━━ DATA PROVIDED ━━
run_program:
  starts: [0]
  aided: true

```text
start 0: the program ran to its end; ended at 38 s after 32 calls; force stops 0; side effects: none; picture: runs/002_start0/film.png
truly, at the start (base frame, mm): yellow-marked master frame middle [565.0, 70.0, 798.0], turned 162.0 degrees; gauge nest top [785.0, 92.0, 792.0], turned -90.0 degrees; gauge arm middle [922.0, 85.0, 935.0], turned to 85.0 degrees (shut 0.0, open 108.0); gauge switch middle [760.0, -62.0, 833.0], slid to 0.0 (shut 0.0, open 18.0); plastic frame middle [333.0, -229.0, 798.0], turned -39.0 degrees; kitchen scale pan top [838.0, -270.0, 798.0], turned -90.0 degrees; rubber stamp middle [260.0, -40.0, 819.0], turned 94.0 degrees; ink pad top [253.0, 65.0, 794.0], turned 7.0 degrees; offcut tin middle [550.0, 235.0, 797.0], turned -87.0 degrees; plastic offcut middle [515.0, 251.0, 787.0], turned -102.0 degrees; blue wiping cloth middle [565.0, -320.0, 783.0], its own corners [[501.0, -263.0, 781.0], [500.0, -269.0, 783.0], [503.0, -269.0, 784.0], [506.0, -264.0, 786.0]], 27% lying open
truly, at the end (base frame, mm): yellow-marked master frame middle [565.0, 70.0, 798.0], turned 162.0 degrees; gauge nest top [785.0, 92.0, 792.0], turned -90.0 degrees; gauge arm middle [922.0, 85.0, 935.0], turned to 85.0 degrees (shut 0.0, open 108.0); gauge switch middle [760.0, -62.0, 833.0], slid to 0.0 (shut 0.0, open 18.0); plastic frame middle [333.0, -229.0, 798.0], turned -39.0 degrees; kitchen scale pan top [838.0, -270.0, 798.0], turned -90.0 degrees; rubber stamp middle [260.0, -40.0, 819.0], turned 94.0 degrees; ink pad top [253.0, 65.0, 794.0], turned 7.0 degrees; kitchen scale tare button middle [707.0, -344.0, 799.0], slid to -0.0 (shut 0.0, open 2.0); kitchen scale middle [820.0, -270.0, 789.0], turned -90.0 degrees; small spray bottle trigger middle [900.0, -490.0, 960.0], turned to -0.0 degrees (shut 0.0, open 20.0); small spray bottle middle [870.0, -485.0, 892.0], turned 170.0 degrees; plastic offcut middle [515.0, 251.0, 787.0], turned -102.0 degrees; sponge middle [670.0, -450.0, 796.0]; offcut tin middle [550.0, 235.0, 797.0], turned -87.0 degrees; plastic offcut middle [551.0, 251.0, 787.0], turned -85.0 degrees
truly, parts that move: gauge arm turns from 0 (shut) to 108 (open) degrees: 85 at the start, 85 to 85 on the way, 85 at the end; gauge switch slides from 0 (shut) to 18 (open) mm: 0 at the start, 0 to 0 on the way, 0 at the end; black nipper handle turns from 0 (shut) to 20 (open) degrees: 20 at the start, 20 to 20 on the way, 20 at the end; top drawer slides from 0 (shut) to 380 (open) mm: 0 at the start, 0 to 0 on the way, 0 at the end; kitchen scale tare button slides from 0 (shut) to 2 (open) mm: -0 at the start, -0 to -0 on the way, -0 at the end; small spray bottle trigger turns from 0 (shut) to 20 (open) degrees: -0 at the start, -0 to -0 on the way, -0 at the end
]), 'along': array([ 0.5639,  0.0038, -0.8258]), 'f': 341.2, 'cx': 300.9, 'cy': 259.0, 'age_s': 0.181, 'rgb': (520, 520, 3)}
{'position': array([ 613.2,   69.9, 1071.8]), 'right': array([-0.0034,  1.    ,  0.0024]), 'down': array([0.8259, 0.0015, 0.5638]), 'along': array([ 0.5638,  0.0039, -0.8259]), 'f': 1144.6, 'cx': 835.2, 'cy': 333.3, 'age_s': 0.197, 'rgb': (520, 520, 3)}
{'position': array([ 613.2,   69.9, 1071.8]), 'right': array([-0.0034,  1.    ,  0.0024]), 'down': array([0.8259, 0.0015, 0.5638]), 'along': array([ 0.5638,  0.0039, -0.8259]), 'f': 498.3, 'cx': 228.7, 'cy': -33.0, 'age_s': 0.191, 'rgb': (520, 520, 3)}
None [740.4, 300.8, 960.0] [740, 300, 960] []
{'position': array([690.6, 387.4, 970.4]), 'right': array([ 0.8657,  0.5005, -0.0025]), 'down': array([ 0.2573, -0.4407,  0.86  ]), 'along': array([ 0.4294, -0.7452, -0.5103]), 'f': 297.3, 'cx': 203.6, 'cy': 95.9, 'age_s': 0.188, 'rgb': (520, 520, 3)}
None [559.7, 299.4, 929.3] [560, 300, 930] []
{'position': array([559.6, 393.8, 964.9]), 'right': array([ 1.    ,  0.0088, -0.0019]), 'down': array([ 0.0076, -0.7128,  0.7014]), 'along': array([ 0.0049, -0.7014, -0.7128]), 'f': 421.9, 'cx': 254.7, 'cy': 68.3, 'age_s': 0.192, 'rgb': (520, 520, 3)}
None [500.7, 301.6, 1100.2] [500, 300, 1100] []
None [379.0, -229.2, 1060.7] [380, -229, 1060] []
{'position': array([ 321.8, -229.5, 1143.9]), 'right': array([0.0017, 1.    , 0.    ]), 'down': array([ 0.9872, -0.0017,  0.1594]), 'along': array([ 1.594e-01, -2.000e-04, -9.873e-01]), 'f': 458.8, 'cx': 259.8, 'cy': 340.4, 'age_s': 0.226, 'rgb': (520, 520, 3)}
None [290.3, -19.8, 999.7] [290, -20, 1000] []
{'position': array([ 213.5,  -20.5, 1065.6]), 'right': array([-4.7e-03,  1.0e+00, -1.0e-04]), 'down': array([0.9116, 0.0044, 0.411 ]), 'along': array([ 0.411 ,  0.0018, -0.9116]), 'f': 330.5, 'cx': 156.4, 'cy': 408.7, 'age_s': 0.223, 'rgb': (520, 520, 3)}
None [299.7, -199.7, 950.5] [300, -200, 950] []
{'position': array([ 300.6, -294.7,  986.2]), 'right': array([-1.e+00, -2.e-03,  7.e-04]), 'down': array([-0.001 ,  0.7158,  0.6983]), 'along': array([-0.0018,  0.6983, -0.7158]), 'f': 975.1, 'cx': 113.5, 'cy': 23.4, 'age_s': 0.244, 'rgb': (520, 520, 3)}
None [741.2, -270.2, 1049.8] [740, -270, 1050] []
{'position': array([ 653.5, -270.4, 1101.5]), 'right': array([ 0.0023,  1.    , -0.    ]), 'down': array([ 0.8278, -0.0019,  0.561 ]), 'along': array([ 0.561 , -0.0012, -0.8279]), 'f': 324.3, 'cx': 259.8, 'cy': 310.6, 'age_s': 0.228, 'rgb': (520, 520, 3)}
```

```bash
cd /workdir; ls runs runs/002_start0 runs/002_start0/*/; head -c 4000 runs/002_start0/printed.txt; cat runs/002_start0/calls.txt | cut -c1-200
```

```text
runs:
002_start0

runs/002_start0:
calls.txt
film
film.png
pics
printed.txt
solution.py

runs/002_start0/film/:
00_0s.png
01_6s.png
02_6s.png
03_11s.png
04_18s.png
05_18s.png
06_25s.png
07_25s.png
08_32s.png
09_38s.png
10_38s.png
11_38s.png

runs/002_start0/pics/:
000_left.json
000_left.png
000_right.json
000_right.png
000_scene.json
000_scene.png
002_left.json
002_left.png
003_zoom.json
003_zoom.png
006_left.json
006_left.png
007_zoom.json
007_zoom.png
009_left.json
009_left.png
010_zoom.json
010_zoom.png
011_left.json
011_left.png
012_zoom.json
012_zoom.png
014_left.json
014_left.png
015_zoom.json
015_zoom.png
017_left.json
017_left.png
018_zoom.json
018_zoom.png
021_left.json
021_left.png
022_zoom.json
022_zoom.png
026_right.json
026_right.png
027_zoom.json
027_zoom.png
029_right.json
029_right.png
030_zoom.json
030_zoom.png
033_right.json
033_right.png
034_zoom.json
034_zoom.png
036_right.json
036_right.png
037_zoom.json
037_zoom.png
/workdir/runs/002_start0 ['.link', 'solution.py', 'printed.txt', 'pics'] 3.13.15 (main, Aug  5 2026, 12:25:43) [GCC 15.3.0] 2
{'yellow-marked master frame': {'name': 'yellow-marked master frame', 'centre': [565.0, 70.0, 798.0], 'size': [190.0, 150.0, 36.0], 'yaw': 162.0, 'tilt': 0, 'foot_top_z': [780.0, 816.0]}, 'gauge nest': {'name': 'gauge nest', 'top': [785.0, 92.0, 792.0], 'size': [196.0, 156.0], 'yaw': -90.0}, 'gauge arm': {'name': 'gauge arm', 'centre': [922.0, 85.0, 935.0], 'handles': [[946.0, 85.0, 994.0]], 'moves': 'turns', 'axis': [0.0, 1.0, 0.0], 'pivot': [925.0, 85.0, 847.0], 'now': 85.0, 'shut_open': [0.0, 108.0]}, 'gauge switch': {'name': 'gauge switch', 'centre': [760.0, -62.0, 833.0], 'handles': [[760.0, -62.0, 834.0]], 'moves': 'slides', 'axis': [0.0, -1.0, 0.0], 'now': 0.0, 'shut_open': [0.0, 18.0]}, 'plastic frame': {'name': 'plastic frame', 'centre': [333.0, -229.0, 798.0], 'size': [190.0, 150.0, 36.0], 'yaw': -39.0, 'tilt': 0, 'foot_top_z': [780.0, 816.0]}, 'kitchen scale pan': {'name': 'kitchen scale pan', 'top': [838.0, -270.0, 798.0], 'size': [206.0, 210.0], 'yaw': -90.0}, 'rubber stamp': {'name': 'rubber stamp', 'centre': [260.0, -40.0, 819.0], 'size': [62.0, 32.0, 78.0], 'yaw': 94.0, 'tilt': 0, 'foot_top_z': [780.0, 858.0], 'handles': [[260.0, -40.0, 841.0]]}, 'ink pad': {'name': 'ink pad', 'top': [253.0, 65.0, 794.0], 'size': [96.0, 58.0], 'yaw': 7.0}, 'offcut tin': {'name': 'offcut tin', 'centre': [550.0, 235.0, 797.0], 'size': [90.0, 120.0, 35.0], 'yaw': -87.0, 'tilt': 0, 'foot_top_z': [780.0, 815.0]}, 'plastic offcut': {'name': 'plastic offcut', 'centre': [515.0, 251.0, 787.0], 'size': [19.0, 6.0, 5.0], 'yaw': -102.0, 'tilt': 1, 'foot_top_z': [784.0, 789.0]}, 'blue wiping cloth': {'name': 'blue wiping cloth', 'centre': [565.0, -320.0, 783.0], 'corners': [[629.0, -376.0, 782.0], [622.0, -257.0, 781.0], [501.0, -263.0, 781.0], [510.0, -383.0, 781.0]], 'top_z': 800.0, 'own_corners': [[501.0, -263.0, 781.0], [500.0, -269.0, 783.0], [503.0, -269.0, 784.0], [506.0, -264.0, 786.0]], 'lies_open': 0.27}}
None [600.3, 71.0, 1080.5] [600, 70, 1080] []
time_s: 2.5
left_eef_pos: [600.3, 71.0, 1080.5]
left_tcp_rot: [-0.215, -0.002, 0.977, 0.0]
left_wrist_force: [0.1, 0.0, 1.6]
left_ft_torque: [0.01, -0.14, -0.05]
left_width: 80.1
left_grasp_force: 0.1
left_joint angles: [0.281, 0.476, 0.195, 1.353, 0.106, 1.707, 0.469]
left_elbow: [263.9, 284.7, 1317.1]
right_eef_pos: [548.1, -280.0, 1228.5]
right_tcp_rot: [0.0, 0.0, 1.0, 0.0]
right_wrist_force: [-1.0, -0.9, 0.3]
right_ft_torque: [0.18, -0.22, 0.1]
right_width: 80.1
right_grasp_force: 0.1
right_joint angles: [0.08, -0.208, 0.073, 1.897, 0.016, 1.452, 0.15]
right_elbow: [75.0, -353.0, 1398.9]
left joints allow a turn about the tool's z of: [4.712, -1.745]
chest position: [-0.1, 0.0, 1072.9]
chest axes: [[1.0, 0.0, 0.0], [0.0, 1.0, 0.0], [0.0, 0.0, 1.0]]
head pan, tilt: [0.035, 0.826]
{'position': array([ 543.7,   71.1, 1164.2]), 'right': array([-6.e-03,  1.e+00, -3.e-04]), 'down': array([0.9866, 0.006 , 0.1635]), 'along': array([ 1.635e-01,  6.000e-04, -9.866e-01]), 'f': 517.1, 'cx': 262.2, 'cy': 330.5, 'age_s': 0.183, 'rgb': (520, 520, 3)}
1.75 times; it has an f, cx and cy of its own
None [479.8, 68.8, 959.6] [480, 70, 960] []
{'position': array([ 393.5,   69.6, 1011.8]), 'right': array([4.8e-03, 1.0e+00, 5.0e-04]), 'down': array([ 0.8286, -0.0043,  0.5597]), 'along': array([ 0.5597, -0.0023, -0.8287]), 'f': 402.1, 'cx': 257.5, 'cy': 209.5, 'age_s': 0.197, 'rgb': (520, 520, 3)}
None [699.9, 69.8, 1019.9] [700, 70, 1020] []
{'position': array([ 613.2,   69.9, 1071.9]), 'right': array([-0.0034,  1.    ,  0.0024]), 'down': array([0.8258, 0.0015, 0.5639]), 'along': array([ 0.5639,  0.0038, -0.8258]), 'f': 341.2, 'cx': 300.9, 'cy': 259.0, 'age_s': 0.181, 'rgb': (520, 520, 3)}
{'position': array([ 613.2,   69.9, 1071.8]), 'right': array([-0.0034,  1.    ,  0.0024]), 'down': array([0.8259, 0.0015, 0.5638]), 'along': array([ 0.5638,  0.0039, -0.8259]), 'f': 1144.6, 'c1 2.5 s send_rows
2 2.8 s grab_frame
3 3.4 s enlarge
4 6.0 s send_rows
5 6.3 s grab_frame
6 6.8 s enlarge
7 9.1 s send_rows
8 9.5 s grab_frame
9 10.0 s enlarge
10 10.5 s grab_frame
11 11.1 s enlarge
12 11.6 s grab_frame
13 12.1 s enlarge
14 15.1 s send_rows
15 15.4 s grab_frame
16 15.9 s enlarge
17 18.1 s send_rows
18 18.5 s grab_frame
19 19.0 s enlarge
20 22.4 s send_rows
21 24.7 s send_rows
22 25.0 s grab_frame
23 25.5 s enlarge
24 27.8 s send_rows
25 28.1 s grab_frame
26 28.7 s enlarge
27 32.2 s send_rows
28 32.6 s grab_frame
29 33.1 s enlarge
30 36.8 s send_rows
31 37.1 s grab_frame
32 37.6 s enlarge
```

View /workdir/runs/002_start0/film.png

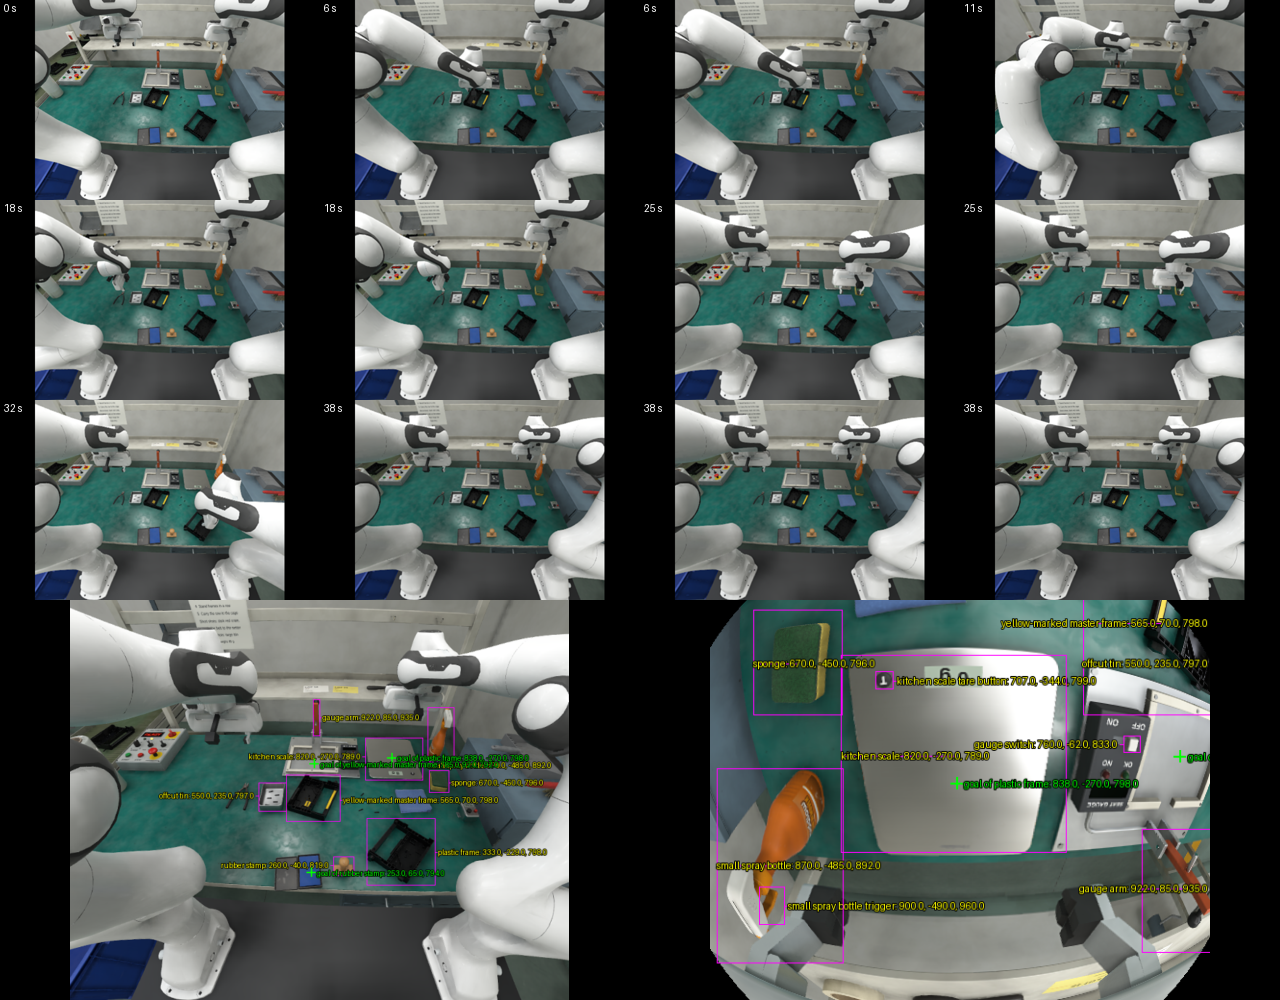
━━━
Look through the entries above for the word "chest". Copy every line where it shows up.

chest position: [-0.1, 0.0, 1072.9]
chest axes: [[1.0, 0.0, 0.0], [0.0, 1.0, 0.0], [0.0, 0.0, 1.0]]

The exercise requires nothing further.